Considérant ce qui suit :
1. Mme A… C… B…, ressortissante malienne, résidait régulièrement sur le territoire français en qualité d’étudiante. Le 31 mars 2025, elle a obtenu un diplôme délivré par l’école « Studi » en partenariat avec ESG Finance. Le 2 avril 2025, Mme B… a déposé auprès de la sous-préfecture de Nogent-sur-Marne une demande d’autorisation provisoire de séjour en application de l’article L. 422-7 du code de l’entrée et du séjour des étrangers et du droit d’asile. En l’absence de réponse de l’administration à cette demande, une décision implicite de rejet est née. Mme B…, par la présente requête, demande au juge des référés sur le fondement de l’article L. 521-2 du code de justice administrative, d’ordonner au sous-préfet de
Nogent-sur-Marne de statuer expressément sur sa demande d’autorisation provisoire de séjour.
2. Aux termes de l’article L. 521-2 du code de justice administrative : « Saisi d’une demande en ce sens justifiée par l’urgence, le juge des référés peut ordonner toutes mesures nécessaires à la sauvegarde d’une liberté fondamentale à laquelle une personne morale de droit public ou un organisme de droit privé chargé de la gestion d’un service public aurait porté, dans l’exercice d’un de ses pouvoirs, une atteinte grave et manifestement illégale. Le juge des référés se prononce dans un délai de quarante-huit heures ». L’article L. 522-3 du même code dispose : « Lorsque la demande ne présente pas un caractère d’urgence ou lorsqu’il apparaît manifeste, au vu de la demande, que celle-ci ne relève pas de la compétence de la juridiction administrative, qu’elle est irrecevable ou qu’elle est mal fondée, le juge des référés peut la rejeter par une ordonnance motivée sans qu’il y ait lieu d’appliquer les deux premiers alinéas de l’article
L. 522-1 ». Enfin aux termes du premier alinéa de l’article R. 522-1 du même code : « La requête visant au prononcé de mesures d’urgence doit (…) justifier de l’urgence de l’affaire ».
3. Lorsqu’un requérant fonde son action sur la procédure particulière instituée par l’article L. 521-2 du code de justice administrative, il lui appartient de justifier de circonstances caractérisant une situation d’urgence particulière qui implique, sous réserve que les autres conditions posées par cette disposition soient remplies, qu’une mesure visant à sauvegarder une liberté fondamentale doive être prise à très bref délai.
4. L’article R.*432-1 du même code dispose que « Le silence gardé par l’autorité administrative sur les demandes de titre de séjour vaut décision implicite de rejet ». L’article R. 432-2 que « La décision implicite de rejet mentionnée à l’article R.* 432-1 naît au terme d’un délai de quatre mois ».
5. Si Mme B… soutient qu’elle est exposée à une mesure d’éloignement du territoire français, que l’accès légal au marché du travail lui est interdit, que la préfecture a manqué de diligence dans le traitement de sa demande et, enfin, que la situation d’irrégularité prolongée génère une précarité existentielle globale, de telles circonstances ne suffisent pas à établir qu’elle se trouve dans une situation d’urgence particulière nécessitant qu’une mesure soit prise à très bref délai et ce d’autant plus que sa demande de titre de séjour doit être regardée comme ayant été rejetée par une décision implicite, ainsi qu’elle le reconnaît elle-même dans sa requête.
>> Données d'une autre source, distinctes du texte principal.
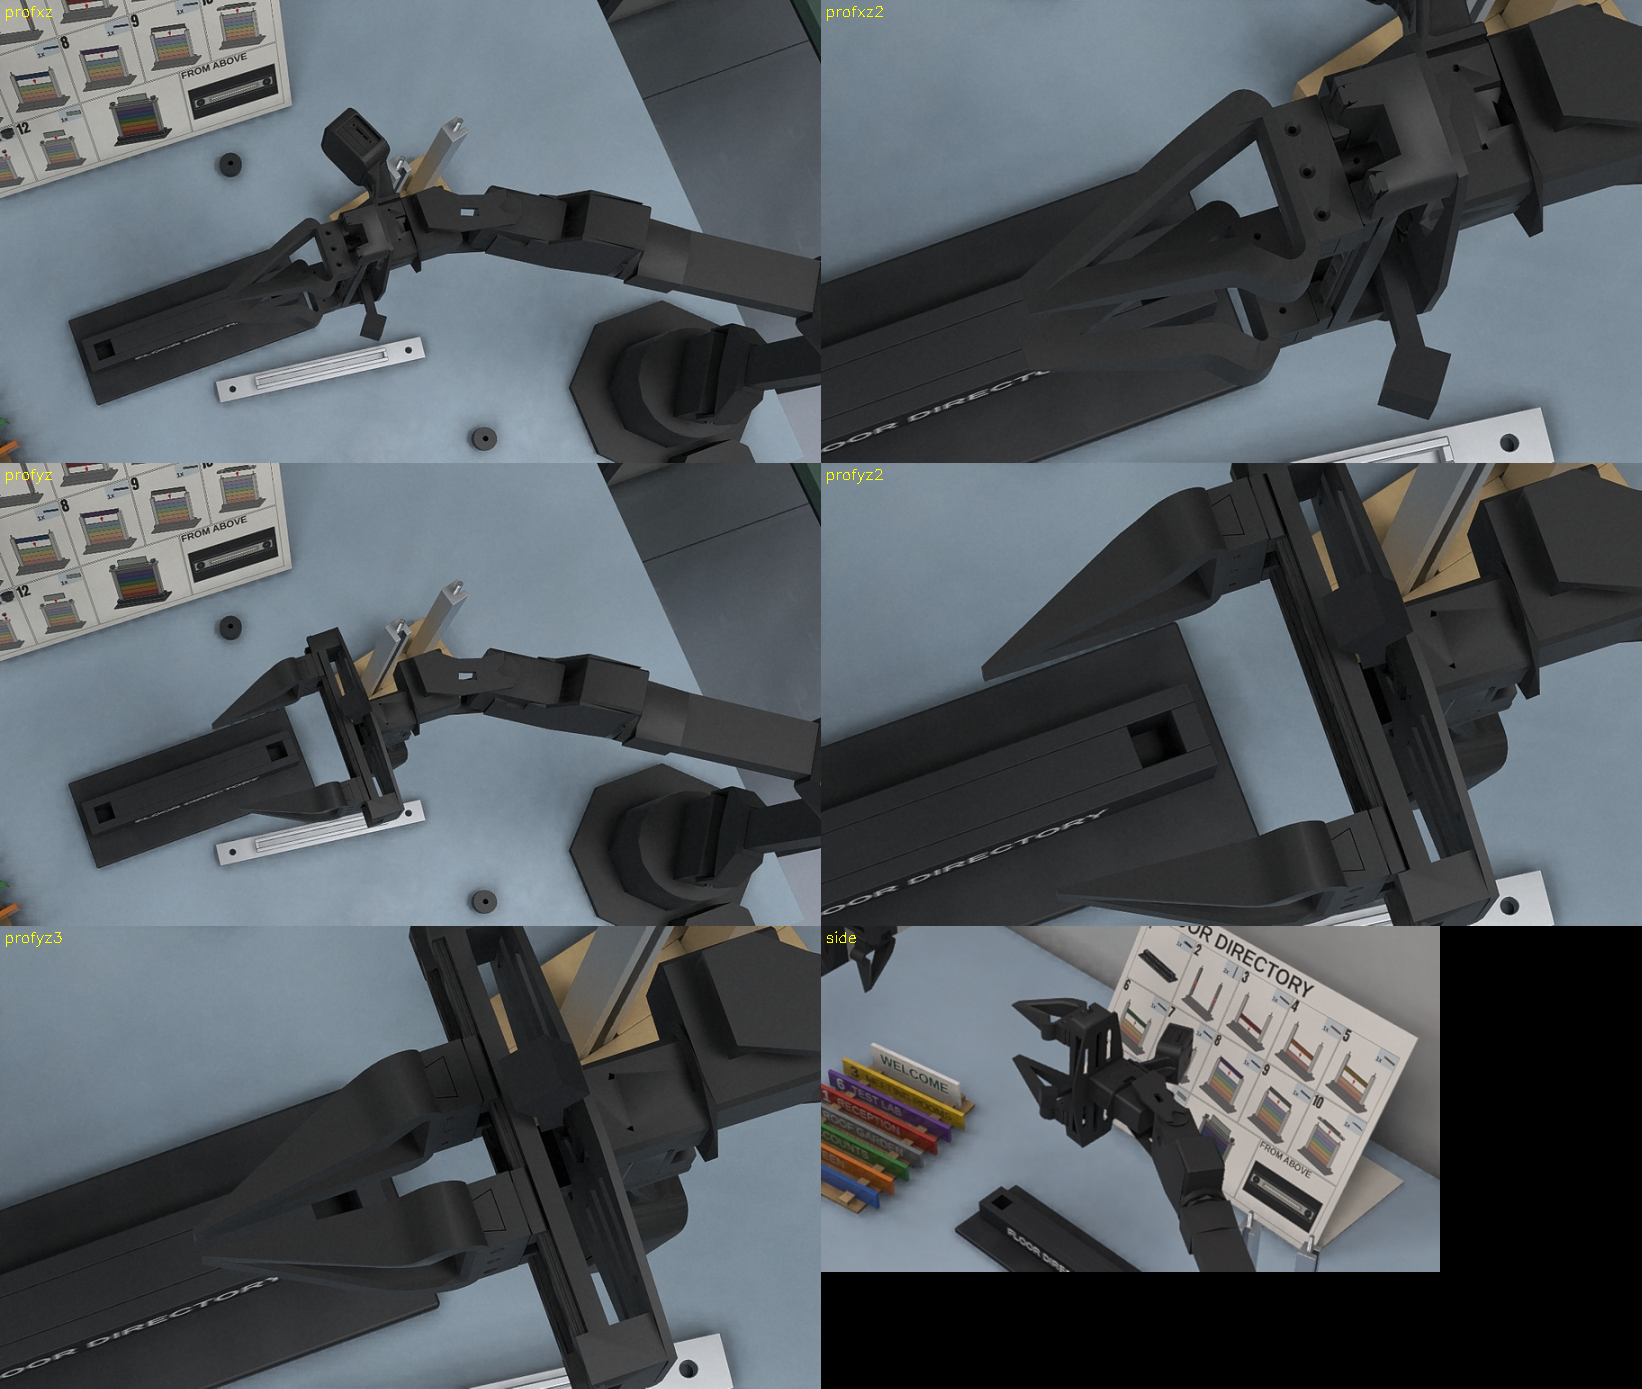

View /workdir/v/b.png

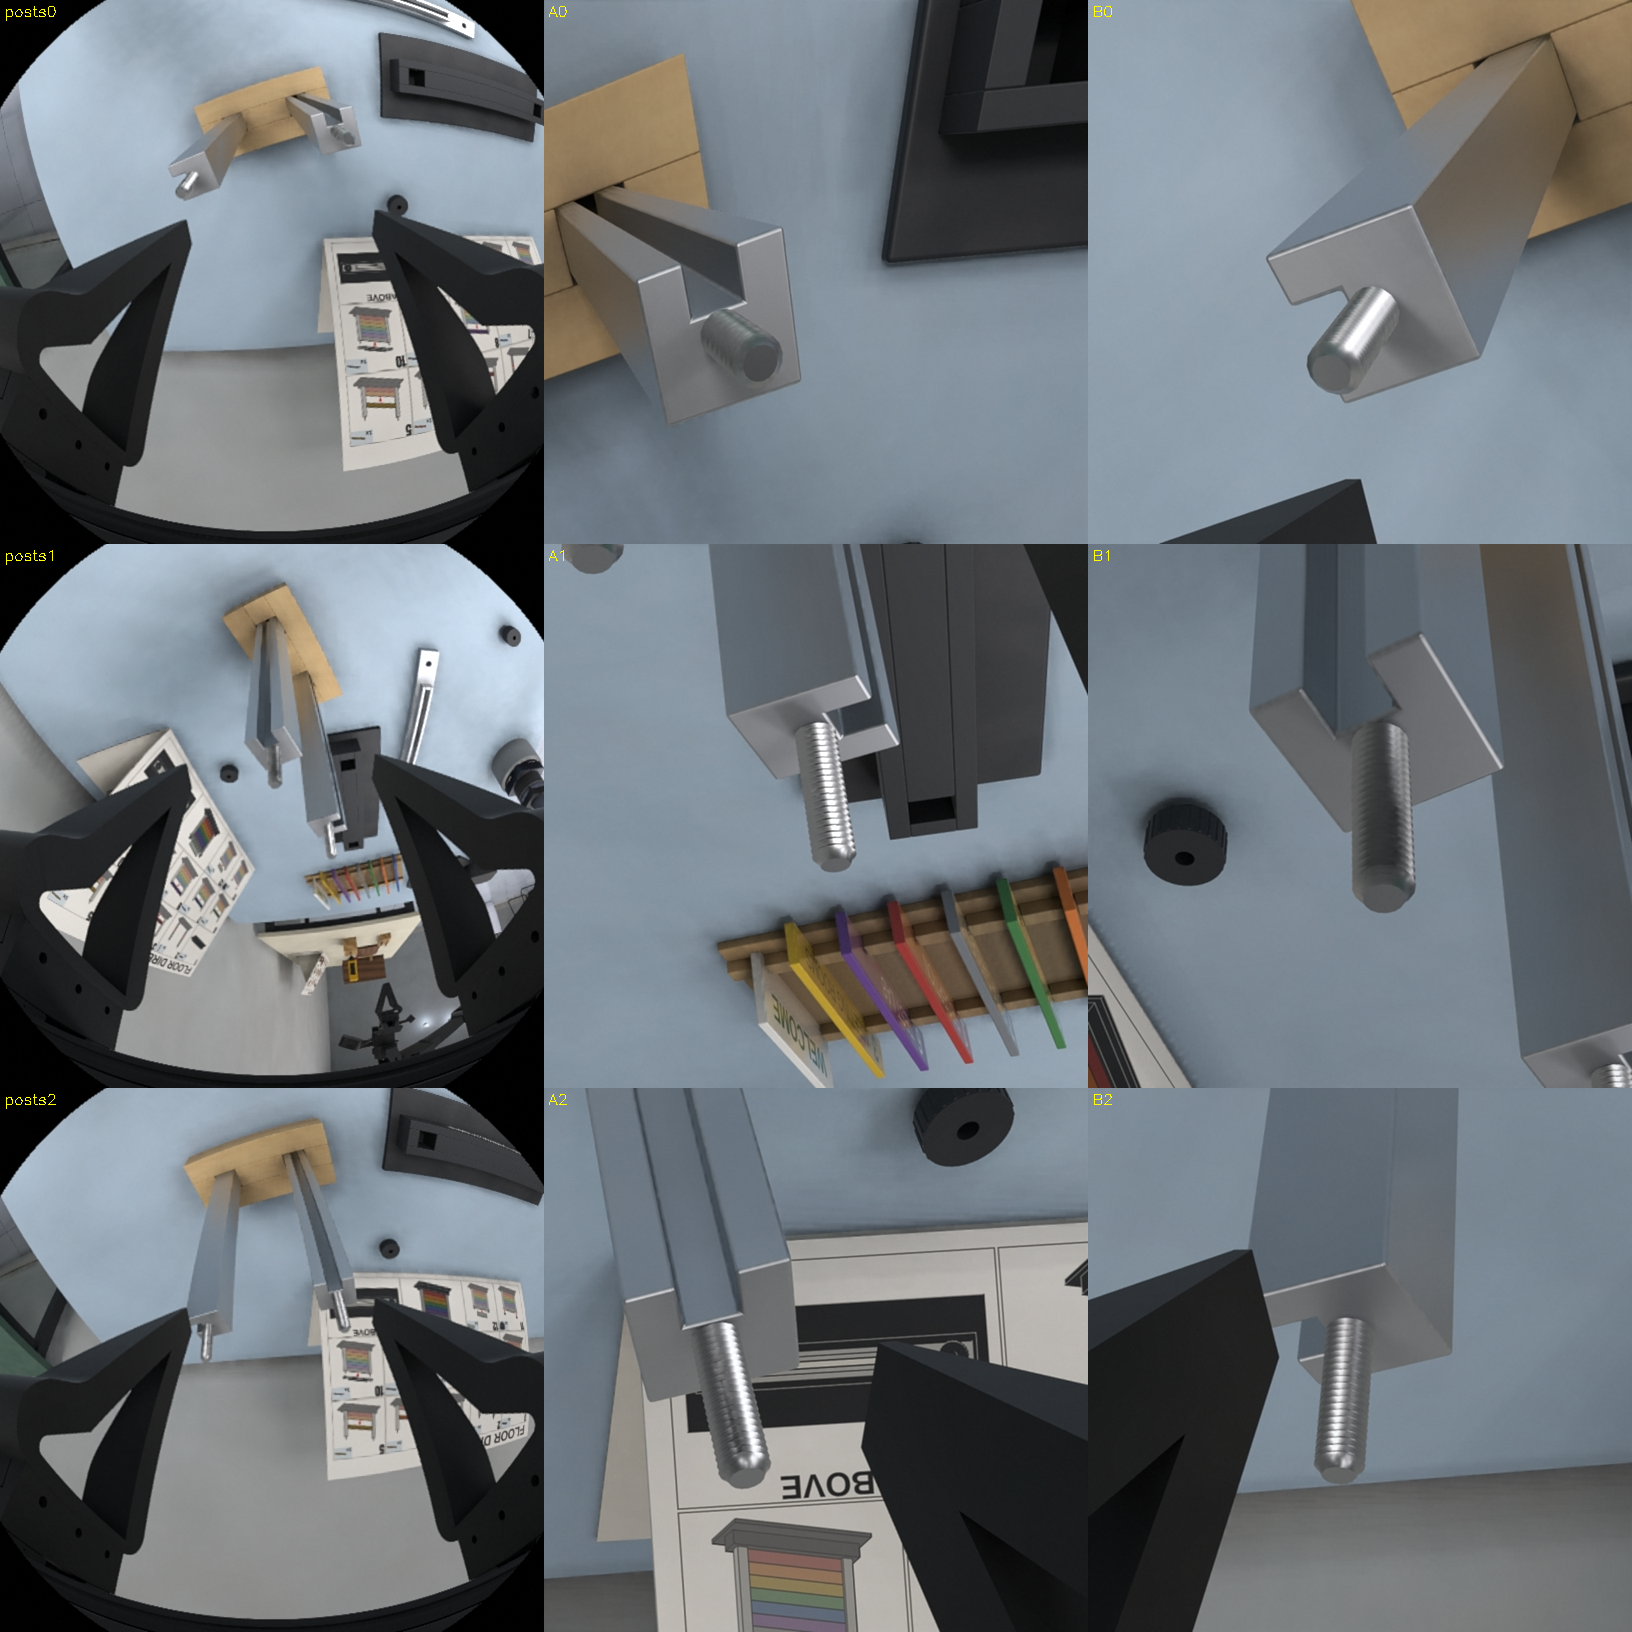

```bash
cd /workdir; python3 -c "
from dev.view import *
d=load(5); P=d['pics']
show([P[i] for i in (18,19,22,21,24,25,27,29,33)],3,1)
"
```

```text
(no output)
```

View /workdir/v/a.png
Par suite, il y a lieu de rejeter sa requête, y compris celles présentées au titre de l’article L. 761-1 du code de justice administrative.
O R D O N N E :
Article 1er : La requête de Mme B… est rejetée.
Article 2 : La présente ordonnance sera notifiée à Mme B….
Rendu public par mise à disposition au greffe le 11 mai 2026.
La juge des référés
Signé : N. Mullié
La République mande et ordonne au ministre de l’intérieur en ce qui le concerne ou à tous commissaires de justice à ce requis en ce qui concerne les voies de droit commun contre les parties privées de pourvoir à l’exécution de la présente décision.